There was also Francis Coelho – he and Rajen had been mates at St. Columbas Delhi and had decided together to come to Bombay. Francis was another really helpful person and it was he who got his cousin Prafulla to rent me their apartment in Central Bombay when I had just got married. He even took me to his tailor for me to get my Wedding Suits stitched. He insisted we go to his family tailor as most tailors are notorious for delaying timely delivery of Wedding Suits and then charging extra to finally deliver them right at the last moment.  He and Prafulla came all the way to Nagrota to attend the wedding. Sadly, Francis too passed away while still in his 30s, a victim of the Big C.

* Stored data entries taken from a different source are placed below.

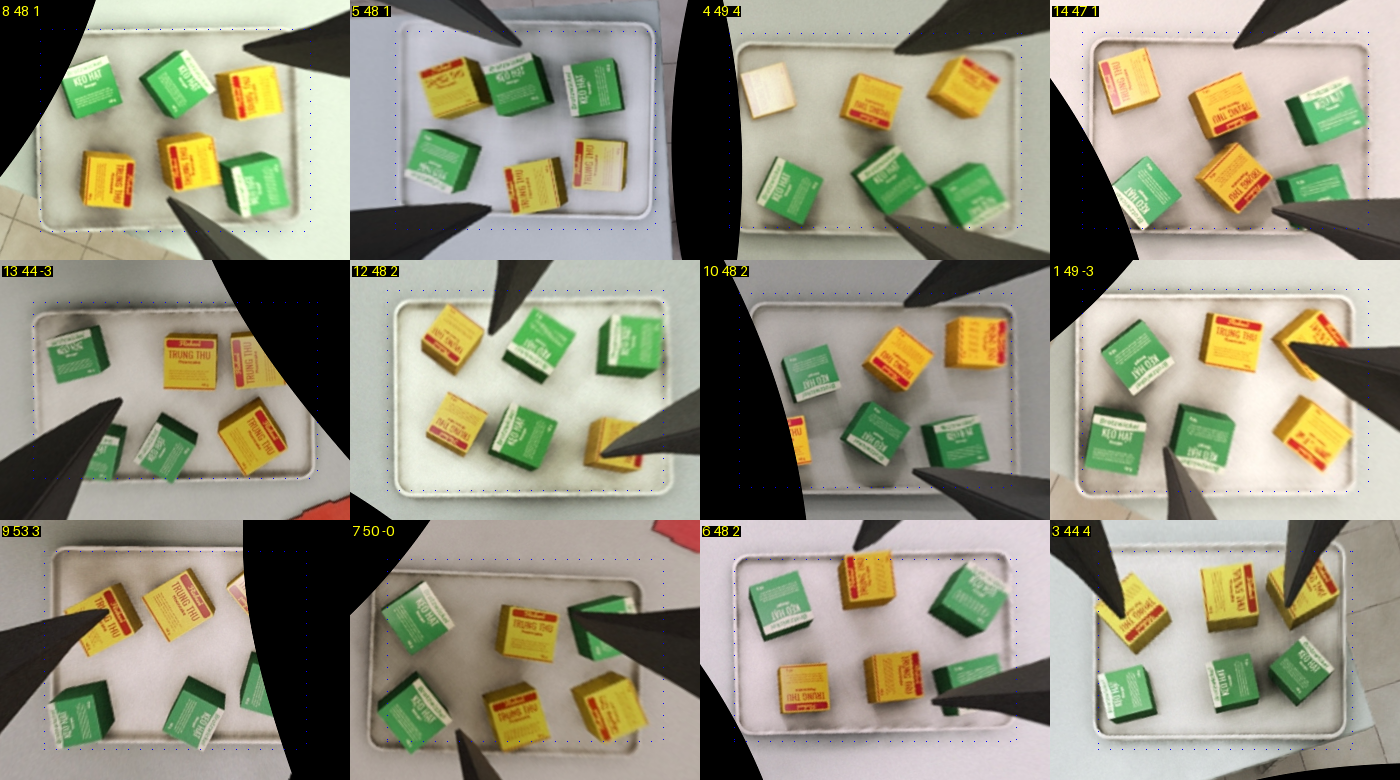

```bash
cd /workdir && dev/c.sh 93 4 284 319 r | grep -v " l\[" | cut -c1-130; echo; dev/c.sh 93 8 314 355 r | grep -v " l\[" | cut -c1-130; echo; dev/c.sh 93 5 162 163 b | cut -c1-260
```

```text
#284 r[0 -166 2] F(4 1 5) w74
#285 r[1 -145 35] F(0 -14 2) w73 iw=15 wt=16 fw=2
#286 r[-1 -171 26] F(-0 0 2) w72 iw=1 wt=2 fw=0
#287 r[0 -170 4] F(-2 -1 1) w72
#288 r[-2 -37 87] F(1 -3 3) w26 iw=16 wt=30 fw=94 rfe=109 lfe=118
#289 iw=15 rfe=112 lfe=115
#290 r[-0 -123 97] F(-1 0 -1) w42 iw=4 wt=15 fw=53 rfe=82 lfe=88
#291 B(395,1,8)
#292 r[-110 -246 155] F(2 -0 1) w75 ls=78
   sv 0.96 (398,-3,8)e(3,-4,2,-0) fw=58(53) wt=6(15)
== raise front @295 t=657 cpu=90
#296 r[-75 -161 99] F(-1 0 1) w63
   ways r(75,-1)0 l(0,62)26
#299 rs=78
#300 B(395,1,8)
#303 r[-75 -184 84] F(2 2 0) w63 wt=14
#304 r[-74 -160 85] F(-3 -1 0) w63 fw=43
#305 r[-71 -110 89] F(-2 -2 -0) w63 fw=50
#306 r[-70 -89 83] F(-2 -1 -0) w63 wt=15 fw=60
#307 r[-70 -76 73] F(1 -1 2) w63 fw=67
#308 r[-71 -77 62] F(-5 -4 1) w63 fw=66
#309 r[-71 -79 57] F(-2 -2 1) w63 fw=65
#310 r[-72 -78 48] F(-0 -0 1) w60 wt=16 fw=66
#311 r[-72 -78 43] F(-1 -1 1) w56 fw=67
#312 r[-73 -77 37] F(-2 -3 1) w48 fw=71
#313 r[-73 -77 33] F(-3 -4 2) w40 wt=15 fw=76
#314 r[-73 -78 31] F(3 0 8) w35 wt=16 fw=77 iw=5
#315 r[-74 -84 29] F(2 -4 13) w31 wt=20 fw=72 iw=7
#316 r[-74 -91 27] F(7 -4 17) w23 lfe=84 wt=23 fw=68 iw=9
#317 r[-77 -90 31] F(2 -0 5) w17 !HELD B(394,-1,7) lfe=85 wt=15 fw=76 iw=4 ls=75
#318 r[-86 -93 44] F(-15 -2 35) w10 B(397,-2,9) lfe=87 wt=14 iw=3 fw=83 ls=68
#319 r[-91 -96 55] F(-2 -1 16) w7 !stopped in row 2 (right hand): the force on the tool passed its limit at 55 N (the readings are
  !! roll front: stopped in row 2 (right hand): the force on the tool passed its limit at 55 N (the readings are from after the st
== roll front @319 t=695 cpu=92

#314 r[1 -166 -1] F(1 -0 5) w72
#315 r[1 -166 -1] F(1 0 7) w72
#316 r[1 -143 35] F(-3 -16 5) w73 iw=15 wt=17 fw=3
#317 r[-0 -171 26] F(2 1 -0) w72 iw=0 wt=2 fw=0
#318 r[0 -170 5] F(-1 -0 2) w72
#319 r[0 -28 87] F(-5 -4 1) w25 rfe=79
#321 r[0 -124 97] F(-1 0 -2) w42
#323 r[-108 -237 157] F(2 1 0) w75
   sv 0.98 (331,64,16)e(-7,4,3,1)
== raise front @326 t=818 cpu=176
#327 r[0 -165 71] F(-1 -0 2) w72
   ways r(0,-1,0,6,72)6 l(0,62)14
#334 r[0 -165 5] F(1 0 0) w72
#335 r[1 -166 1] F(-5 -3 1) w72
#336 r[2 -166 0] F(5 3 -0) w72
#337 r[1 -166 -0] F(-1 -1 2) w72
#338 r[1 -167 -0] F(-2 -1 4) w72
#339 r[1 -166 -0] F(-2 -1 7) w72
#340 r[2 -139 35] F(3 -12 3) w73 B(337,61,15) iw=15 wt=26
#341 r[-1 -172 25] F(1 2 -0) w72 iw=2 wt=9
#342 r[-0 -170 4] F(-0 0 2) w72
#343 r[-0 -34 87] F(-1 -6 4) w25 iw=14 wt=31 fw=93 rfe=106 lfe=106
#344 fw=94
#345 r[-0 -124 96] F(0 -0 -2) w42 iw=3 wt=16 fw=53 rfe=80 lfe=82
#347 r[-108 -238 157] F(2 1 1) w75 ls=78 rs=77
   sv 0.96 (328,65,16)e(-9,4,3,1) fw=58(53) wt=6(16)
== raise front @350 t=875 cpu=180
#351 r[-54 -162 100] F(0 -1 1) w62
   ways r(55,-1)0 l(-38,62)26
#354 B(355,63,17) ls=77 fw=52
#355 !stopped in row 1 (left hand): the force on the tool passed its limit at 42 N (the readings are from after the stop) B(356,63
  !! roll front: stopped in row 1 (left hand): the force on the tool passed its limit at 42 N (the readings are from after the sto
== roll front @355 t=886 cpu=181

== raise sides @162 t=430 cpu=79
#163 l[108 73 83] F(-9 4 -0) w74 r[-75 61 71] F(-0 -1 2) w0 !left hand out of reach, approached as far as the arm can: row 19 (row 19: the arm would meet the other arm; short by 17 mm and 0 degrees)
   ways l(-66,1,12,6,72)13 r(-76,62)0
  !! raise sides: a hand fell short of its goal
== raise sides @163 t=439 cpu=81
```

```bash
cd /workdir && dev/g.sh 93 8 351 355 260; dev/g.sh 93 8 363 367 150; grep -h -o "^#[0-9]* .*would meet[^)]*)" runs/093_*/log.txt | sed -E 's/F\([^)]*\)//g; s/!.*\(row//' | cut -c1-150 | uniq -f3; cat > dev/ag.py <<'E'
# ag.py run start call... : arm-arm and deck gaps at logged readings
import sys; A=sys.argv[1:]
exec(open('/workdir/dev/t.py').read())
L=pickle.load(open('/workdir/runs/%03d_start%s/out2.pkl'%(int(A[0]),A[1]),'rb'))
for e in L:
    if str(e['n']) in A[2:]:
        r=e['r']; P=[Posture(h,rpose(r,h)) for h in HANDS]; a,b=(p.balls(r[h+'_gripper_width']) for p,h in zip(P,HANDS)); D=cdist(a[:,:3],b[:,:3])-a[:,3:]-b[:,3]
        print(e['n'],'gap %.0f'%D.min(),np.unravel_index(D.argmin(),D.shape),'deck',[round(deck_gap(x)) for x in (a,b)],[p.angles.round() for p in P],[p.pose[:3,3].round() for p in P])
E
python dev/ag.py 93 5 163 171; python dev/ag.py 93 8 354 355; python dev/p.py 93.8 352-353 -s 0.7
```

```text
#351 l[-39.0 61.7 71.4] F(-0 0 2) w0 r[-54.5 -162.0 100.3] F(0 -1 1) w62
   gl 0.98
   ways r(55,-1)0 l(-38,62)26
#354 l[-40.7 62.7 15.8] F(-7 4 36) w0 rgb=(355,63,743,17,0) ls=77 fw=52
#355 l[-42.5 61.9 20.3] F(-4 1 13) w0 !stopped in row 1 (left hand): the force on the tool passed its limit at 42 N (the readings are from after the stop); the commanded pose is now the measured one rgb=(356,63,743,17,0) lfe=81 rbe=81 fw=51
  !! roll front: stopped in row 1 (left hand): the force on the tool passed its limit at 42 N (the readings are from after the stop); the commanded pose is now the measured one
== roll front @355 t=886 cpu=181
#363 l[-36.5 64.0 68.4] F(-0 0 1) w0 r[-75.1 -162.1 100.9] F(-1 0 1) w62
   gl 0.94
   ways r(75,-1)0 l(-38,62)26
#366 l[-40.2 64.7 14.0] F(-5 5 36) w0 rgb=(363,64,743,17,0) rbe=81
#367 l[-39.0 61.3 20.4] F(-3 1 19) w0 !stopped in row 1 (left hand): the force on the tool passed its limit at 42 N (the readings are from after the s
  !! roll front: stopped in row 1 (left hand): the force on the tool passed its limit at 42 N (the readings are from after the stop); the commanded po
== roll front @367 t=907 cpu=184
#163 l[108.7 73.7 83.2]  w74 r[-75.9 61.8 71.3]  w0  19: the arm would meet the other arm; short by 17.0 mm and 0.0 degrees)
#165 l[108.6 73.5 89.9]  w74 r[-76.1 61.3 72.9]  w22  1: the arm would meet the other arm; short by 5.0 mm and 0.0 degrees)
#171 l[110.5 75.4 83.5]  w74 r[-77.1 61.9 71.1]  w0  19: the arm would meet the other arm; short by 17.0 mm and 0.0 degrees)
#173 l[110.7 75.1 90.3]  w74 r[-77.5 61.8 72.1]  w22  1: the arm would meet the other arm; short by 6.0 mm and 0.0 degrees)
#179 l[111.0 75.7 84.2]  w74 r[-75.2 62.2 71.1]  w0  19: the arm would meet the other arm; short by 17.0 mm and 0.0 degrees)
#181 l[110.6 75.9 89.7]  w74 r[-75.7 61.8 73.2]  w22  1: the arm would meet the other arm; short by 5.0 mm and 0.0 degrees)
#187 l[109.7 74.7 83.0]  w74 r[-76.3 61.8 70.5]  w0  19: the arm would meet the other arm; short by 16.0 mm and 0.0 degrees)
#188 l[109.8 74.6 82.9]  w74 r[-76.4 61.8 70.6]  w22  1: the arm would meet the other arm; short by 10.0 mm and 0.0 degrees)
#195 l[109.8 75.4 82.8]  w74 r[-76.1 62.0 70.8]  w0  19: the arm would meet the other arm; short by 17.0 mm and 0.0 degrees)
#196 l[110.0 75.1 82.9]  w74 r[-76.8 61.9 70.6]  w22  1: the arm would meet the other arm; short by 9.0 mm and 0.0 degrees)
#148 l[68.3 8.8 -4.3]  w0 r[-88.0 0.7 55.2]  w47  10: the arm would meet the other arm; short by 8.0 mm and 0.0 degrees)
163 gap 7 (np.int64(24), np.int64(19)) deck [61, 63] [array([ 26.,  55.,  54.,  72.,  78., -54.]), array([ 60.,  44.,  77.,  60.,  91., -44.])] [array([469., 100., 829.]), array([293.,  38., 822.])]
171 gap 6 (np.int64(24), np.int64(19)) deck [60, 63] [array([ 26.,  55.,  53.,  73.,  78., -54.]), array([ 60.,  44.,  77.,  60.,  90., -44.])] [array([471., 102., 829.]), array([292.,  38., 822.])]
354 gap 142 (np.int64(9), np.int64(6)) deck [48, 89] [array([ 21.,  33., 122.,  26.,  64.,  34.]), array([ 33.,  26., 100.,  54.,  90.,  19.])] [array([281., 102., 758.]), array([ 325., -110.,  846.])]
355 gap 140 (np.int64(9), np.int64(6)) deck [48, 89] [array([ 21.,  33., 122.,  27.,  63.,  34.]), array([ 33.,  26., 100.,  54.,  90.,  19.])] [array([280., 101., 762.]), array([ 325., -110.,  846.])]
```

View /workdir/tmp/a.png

There were many other hostel friends and we would all hang out together but in a manner of speaking, it is these three who were really responsible for my initial grooming and for changing me from a social ignoramus to a different person. They were surprised to learn that I had never ever had a Chinese Meal and insisted on taking me to the Chinese Room at Kemps Corner where they ordered everything from Spring Rolls, Soup, Various Main Dishes and Fried Rice, all new to me. One of the best meals of my lifetime and I still remember the Sweet n Sour. I think they rather enjoyed educating me in this manner, telling me about each dish, and for me, I know it helped. Several years later, just days after our marriage, I similarly took my wife out for a Chinese Meal (yes, it was a newbie for her too), hoping to impress her, we couldn’t really agree on the choice of food, and to add insult to injury she got an upset stomach after that meal. So much for that. But we really and truly enjoyed Chinese Food and binged on it during our stay in Nigeria and especially in Ghana.

Group Photo
Group Photo at Spikey’s Dinner

With Facebook and Social Media, it became possible to locate long-lost IIT Friends once again and in 2012, some of us made the effort to arrange a get-together in Bombay so we could all meet after almost 40 years and relive the memories of the years we spent together in IIT. I was staying at Alfie’s house for those two or three days of this reunion and on the day of my return to Delhi, Alfie and I drove down to the IIT Campus, visited our classrooms and our Mechanical Department and our beautiful Hostel 7 before he dropped me to the Airport.   I think Alfie and I have met only once after that, we would be on phone off and on,  and even that’s given way to an exchange of just WhatsApp memes and jokes in the past years. But our affection hasn’t died and we cannot forget the best times of our youth that we spent together.